A home loan involves in most cases a single payment after the signing of the deed of sale. It is the bank which acts the amount of the money necessary for the purchase of housing by the borrower, until the signature at the notary is made, the latter is in possession of the sum.

Once the money is obtained and the housing acquired as a result of a loan offer, repayment of the loan through monthly payments is done the following month. Monthly payments paid take into account the capital to be repaid, including interest.

Interim interest is of a different nature. Indeed, this type of loan interest is special because it applies to a home loan that is paid in several times by the bank. This case applies when buying a property off-plan: Sale in the Future State of Completion, when building a property or carrying out renovation work with the help of a credit.

This mode of financing comes to unlock sums in a progressive way according to a programmed deadline for the total payment of the funds of financing following a request of loan. If you build your house or buy off-plan housing, the release of funds will be done in phases during the completion of the work, so it is important to start repaying the loan only when you have entered your home. housing.

How to calculate interim interest?

Suppose you want to buy a house that needs to be renovated from top to bottom, we can imagine that the mortgage will be 300 000 €, including 250 000 € for the acquisition of real estate and 50 000 € of work.

It is then possible to obtain 250 000 € to get your property, and ask for the rest of the loan amount two months later. The repayment of the loan will begin then two months later, but this is where the interim interest to be repaid in the meantime.

Interim interest is calculated on the basis of a two-month mortgage rate in our case for the sum obtained at the beginning. If the real estate rate is 3%, you will have to pay 250 000 € x 3% (loan rate) = 7500 €, then (7500/12) x 2 = 1250 €, this sum will add up to the total amount of the real estate loan. . Interim interest will have ended when the funds of the real estate loan are fully obtained by the borrower.

 

Example of an amortization table for property at € 244,999 for a person with annual income of € 25,000 and a contribution of € 5,000 for a loan over 20 years at a rate of 1.15%

We invite you to do your credit simulation on our site to calculate your interest and get the best rate:

How do interim interests work?

loan

Interest on a home loan is paid to the bank during the first years of repayment of the loan . That is to say that when you borrow money to buy your property, you repay in one place the interest of the remaining capital, and then the remaining capital loaned.

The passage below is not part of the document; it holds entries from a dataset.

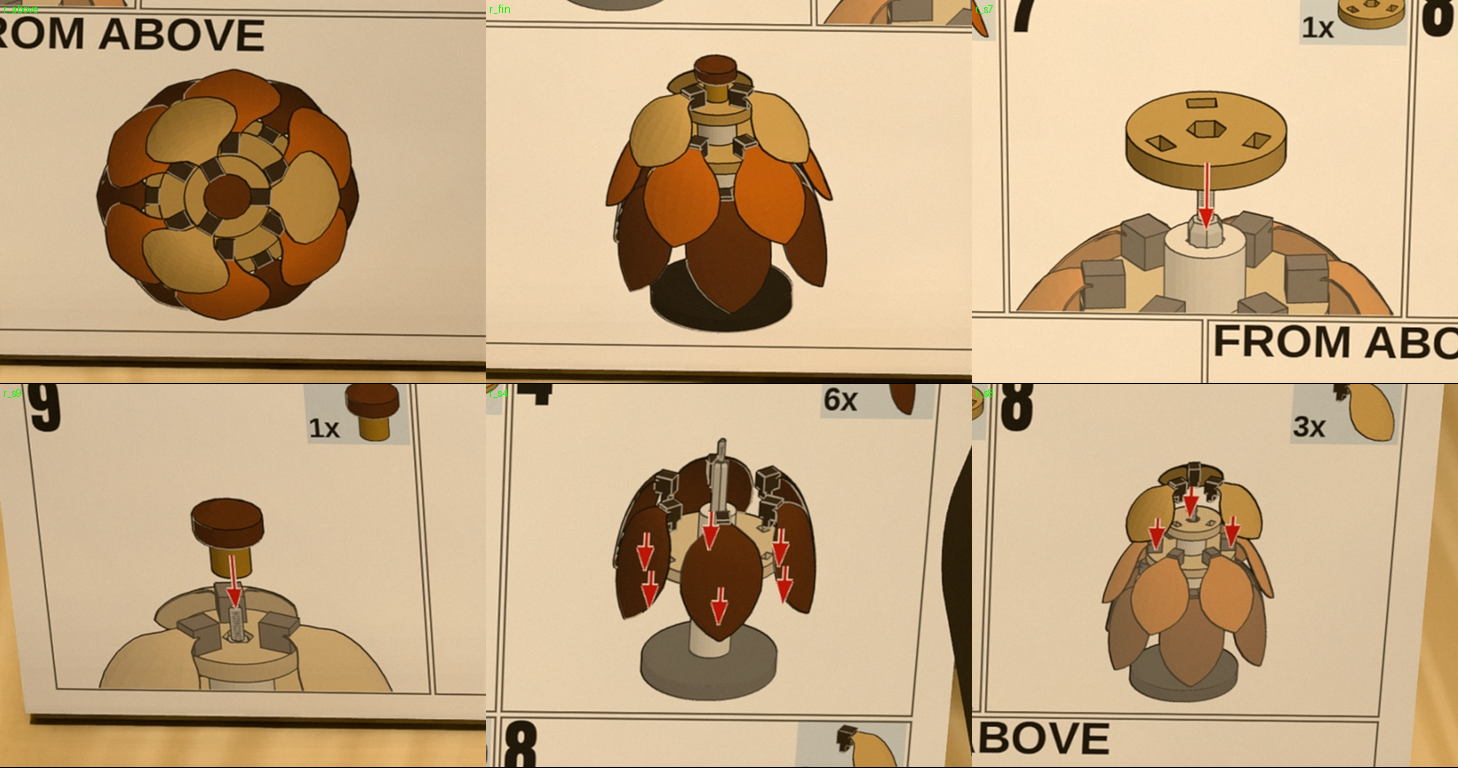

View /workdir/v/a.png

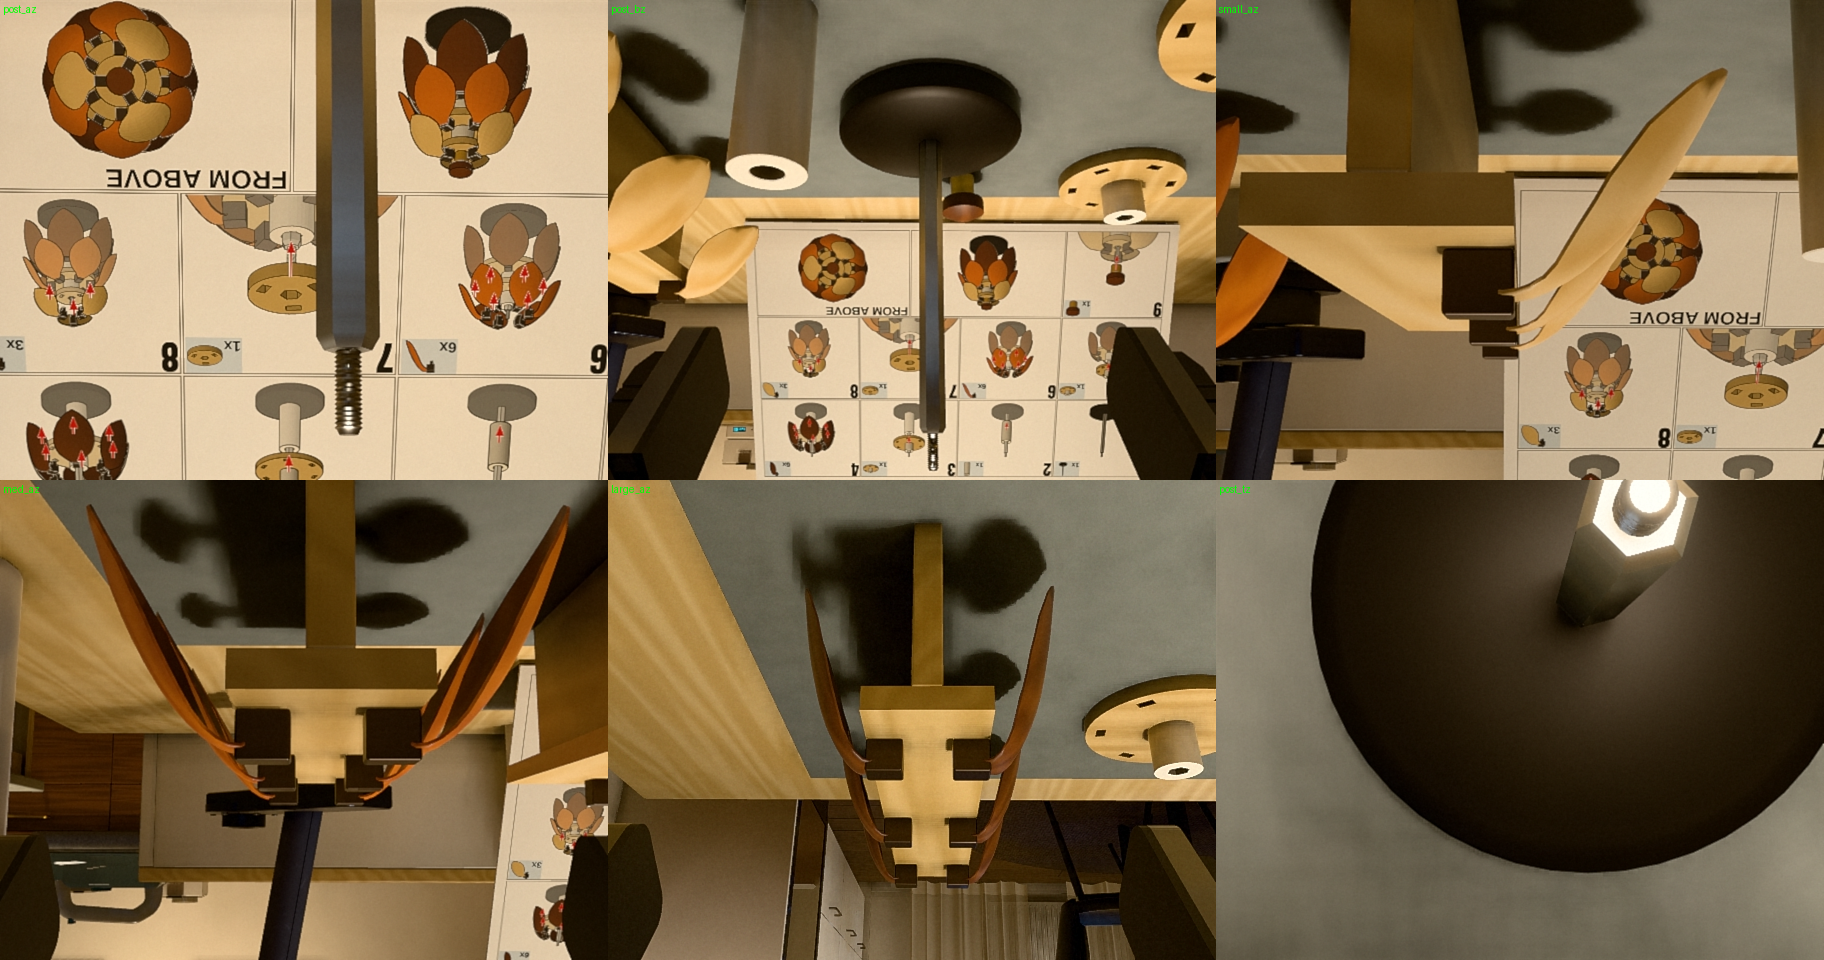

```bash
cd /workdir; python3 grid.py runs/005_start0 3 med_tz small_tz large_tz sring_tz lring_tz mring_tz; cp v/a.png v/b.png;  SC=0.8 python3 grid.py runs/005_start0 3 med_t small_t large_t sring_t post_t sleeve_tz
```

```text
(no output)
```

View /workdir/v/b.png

Interim interest does not work so you can start paying back your capital when the funds to finance your real estate project have been fully secured.

That is to say that you will get all the funds when the construction of your property is finished and / or when the renovation work has been done and you can move into the dwelling that is now yours.

You pay only the interest of the mortgage during the period of the first bank payment to the total release of the funds. Interim interest works in this way, it is the cost of releasing a mortgage in several phases.

How to reduce the cost of interim interest?

How to reduce the cost of interim interest?

Reducing the total cost of interim interest can be done in many ways . For example, you can use your personal contribution. This will allow you to reduce the amount of the first release of funds.

It is also possible to move the first payment if your personal contribution is considerable. The construction of your home can accelerate so that the repayment period during the first and last release takes less time for you to pay less deadlines.

It is also possible to negotiate with the bank where you take your home loan, it can reduce the amount of interim interest by dividing the loan into several credits so that it is less important.

Making your mortgage cheaper can also be done by renegotiating your credit with another bank to have lower interest for several loans.

Remember to study your borrowing capacity and calculate your debt ratio with your banker or through a broker, this period of reflection will allow you to not create a default.